Steber stood in front of hundreds of children in different schools across the Flathead Indian Reservation and about 100 adults at a book reading at the Ninepipes Museum of Early Montana to tell the story of Jackson Sundown in a deep storytelling voice. 

He said Sundown was an iconic western figure who beat the cowboy at his own game. “He was the first non-Caucasian to win the Saddle Bronc Championship of the World and the All-Around title at the Pendleton Round-Up in 1916.”

He described Sundown as being six-feet tall, lean and well-muscled with burnished copper skin. “He wore his thick black hair in long braids and gave off a striking appearance. It was said he looked dignified and even handsome.”

Sundown lived on the Flathead Reservation for a time and married a Salish woman named Pulowsap, and they had three children. While Steber told the story at the museum, Wyman McDonald sat in the audience listening. The stories brought back distant memories and made him think of his own father, John McDonald. “Jackson Sundown was my cousin,” he would say after the reading was over. “My dad rode with him sometimes.” McDonald held a framed photo of Jackson during the reading that he shared with the audience.  

Steber continued to say that Sundown was born in 1863 and died in 1923. He grew up with the Wallowa band of the Nez Perce tribe. He was half Salish and half Nez Perce and the nephew of Chief Joseph. His Indian name was Waaya-tonah-toesits-kahn, which means earth left by the setting sun. 

Sundown grew up riding horses and eventually became a warrior. He fought against the U.S. Army at the Battle of Bear Paw. 

“Rather than surrender, he escaped into Canada, and for a time he lived in Sitting Bull’s camp,” Steber said. “He returned to the United States as an exile, began riding horses at rodeos in Montana, Idaho and Oregon.
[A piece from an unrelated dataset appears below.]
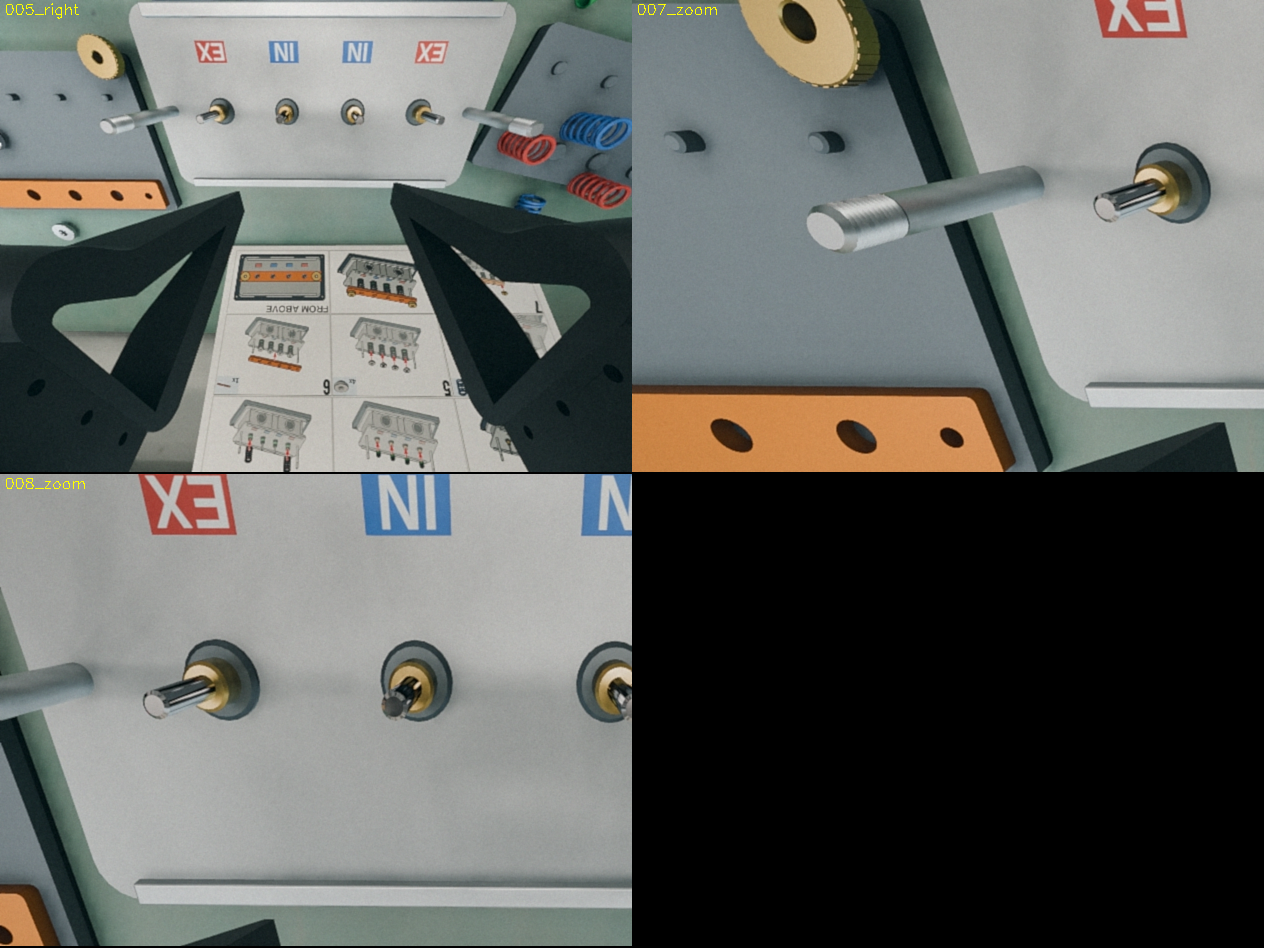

Eventually – at the age of 53 – he beat the cowboy at his own game (by winning rodeo competitions).” 

After the reading, McDonald stood up to share a story about Sundown, told to him by a family member. He said Sundown was at a rodeo and apparently the other contestants didn’t want the legend to win, so they made a small cut in the cinch strap, and it broke. Sundown was able to prove it was cut and get another ride, he said.

After the reading, McDonald took a moment to critique the book written about his cousin. “I haven’t finished it all, but so far, it’s very interesting. Pretty much true.”   

Steber said he did a lot of research for the book by talking to several locals including Louie Adams and Bud Cheff, Jr. Cheff’s father also knew Sundown. The problem was that not many people who knew Sundown were left.

“We are losing a lot of these great stories,” Steber said. “I talked to the school kids and I encourage them to capture their family histories and talk to their elders. Every time an old person dies it’s like a library burning down.”